Senin, 23 Maret 2015

The Art of Dying

Bayangkan kita diberi uang dg jumlah tertentu. Tapi setiap detik kita harus mengeluarkan uang itu. Kita bebas memilih mengeluarkan uang itu untuk apa. Ada yg mengeluarkan uang itu untuk membeli barang yg membahayakannya, ada yg membuang begitu saja uang itu, ada pula yg mengeluarkan untuk barang yg bermanfaat.

Mungkin kita akan mengatakan bahwa orang yg membuang uang atau yg membelanjakan uang mereka untuk sesuatu yg membahayakan adalah orang yg bodoh. Sudah dikasih modal, tetapi mengapa modal itu malah dihabiskan sia-sia bahkan dibelanjakan untuk sesuatu yg membawa petaka bagi masa depannya.
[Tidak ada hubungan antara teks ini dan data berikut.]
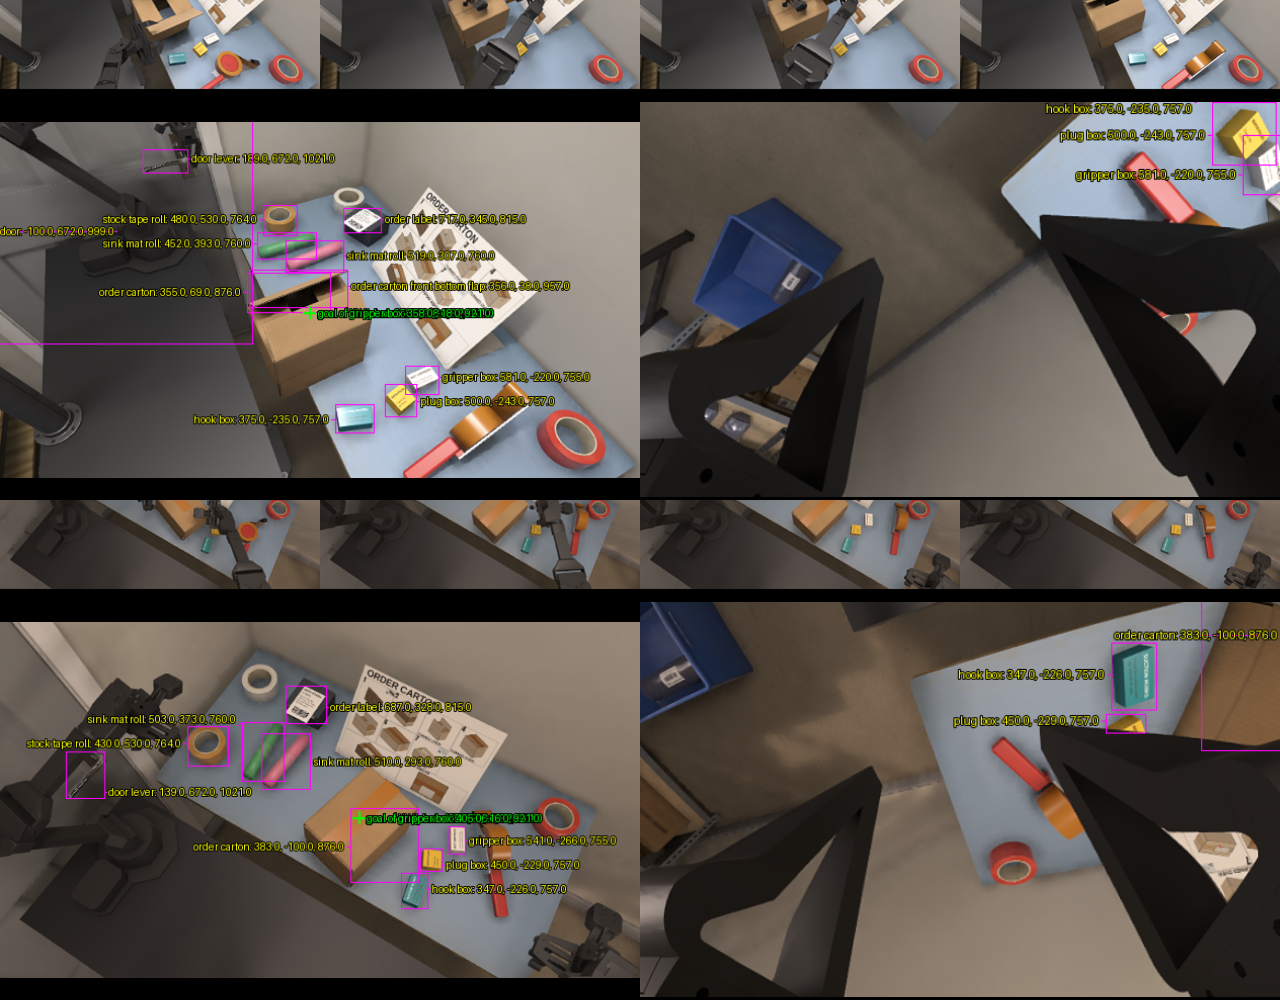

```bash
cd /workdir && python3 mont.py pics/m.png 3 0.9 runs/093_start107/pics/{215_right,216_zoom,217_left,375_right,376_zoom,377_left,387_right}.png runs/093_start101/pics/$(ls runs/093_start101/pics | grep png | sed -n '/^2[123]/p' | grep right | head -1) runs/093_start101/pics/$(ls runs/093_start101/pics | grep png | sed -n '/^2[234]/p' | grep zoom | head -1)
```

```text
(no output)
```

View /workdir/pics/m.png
Namun kita tak sadar bahwa usia kita jauh lebih berharga dari sekadar uang. Usia kita adalah modal dari Allah untuk mencari bekal yg bisa kita bawa untuk perjalanan hidup yg sangat panjang. Setiap detik hakikatnya kita sedang melepaskan satu per satu dari seluruh modal usia kita. Kita kadang lupa bahwa tiap detik sebenarnya kita sedang berjalan menuju titik nol. Ajal.

Nonton sinetron penting nggak? Nonton infotaiment penting nggak? Ngobrol ngalor ngidul tak jelas dg temen penting gak? Berjam-jam nonton film, dengerin musik, keliling mall, penting nggak? Jawablah dalam hati. Lalu renungkan, bukankah begitu sering kita memboroskan usia untuk hiburan, padahal tidak setiap saat jiwa butuh dihibur.

Yg perlu kita tumbuhkan adalah kesadaran bahwa waktu yg terlewat tak bisa kita ulangi lagi. Maka hargailah waktu kita. Setiap detakan jantung, setiap hembusan napas, hakikatnya kita terus berjalan menuju satu titik yg bernama kematian. Maka jangan ada satu detik pun waktu kita terbuang untuk hal2 yg tak menghebatkan masa depan kita.

Mari berkompetisi dalam prestasi, dalam kebaikan, dalam kontribusi, dalam ibadah. Semoga Allah memberkahi sisa usia kita. Semoga kita bisa memanfaatkan usia kita untuk mengumpukan bekal sebanyak mungkin untuk kita bawa melanjutkan perjalanan yg masih amat jauh: alam barzah, padang mahsyar, shiratal mustaqim, hingga ke surga. Aamiin.